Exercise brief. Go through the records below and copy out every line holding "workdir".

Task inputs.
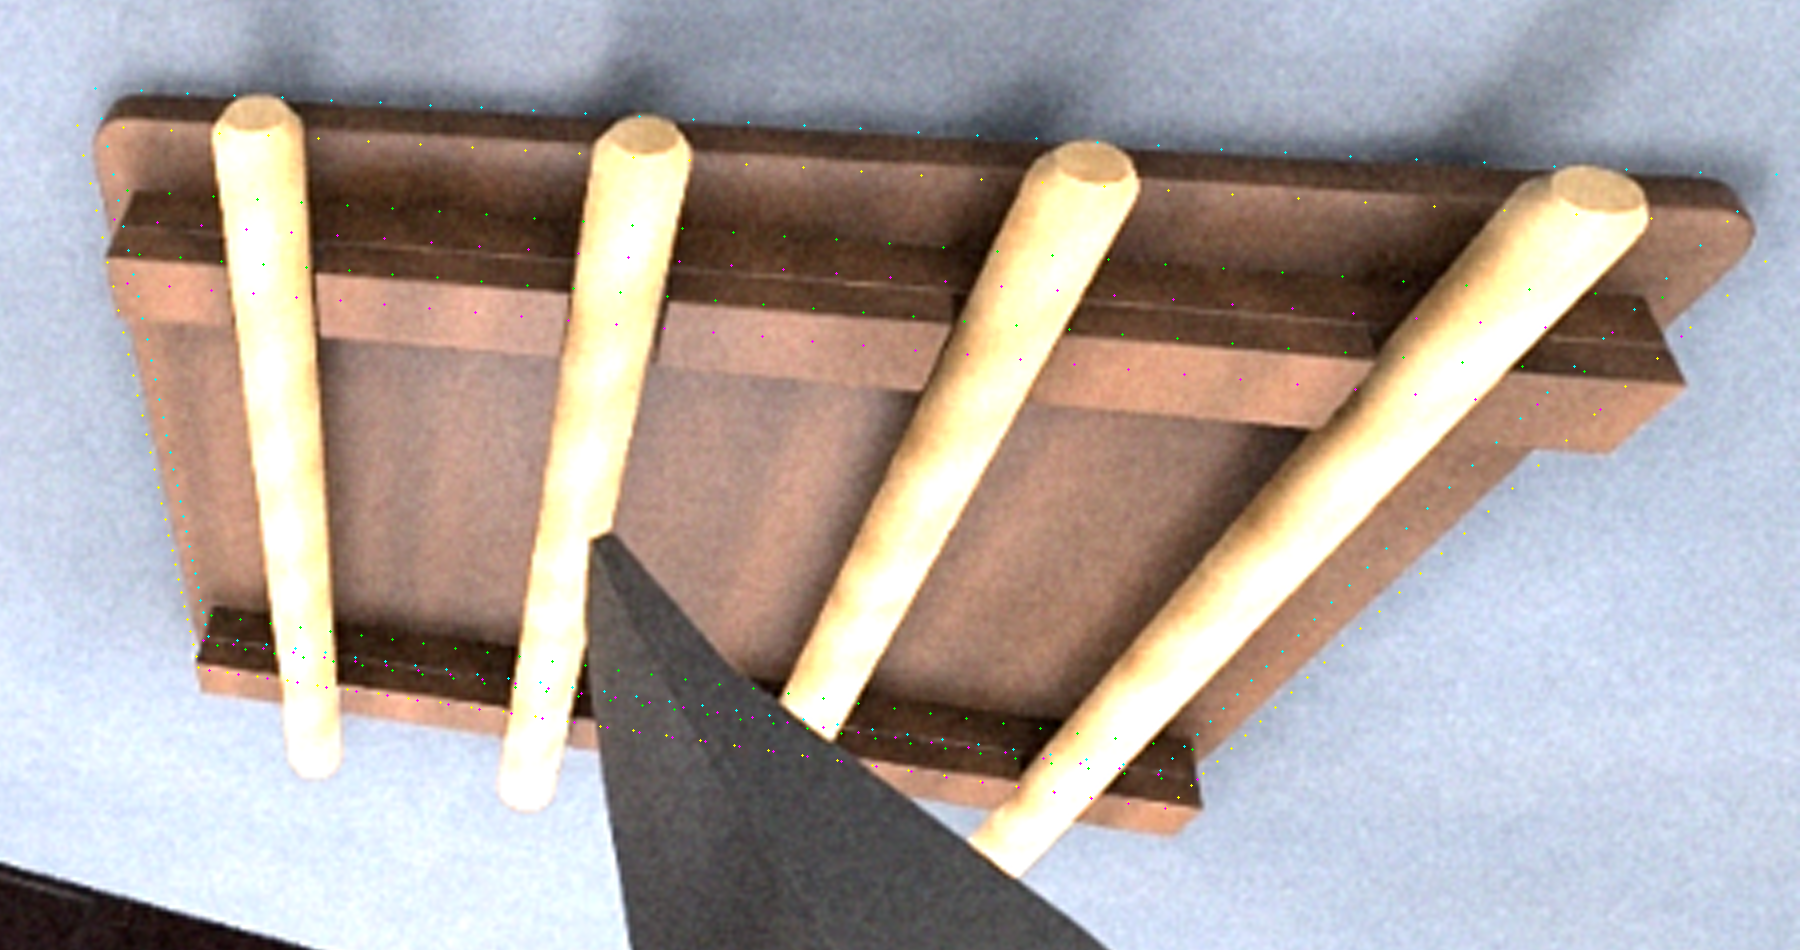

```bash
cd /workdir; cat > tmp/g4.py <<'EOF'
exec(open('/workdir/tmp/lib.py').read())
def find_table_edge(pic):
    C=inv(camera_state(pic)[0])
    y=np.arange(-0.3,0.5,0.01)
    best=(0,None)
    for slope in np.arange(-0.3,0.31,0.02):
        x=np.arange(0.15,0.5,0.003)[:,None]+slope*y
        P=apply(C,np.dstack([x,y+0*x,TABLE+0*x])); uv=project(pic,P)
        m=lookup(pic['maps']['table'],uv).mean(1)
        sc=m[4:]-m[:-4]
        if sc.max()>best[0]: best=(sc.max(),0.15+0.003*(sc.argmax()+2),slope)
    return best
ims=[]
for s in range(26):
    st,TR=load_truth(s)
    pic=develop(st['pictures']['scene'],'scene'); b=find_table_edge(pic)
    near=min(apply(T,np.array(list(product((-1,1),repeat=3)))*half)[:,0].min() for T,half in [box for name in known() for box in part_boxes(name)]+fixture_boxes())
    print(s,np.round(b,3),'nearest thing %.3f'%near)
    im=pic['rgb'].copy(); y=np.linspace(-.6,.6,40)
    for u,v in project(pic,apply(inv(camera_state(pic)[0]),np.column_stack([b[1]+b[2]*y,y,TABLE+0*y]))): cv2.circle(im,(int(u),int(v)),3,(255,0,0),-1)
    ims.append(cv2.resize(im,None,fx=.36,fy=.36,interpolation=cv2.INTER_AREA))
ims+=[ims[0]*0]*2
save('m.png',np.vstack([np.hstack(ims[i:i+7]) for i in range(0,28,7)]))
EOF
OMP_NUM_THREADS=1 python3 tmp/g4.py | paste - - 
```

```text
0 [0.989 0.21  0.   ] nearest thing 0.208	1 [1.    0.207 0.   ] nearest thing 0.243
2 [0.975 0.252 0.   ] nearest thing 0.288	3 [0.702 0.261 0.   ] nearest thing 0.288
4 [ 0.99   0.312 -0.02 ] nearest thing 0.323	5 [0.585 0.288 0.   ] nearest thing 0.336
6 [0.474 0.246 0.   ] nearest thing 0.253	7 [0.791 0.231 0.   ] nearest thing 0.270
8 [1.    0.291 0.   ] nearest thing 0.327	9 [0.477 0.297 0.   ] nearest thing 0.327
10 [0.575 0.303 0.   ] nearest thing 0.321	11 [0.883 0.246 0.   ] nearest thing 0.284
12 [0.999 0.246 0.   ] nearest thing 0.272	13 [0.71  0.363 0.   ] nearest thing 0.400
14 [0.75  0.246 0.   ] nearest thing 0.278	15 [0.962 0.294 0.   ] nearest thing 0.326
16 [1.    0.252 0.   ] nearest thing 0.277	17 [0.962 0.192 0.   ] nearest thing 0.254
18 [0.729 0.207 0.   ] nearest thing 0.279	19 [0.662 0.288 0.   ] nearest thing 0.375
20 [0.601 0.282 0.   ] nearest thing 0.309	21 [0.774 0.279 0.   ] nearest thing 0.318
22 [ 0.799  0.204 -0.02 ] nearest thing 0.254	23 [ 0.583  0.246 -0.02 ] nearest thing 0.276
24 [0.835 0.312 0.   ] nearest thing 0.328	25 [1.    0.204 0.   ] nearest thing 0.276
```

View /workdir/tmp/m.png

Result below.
cd /workdir; cat > tmp/g4.py <<'EOF'
exec(open('/workdir/tmp/lib.py').read())
View /workdir/tmp/m.png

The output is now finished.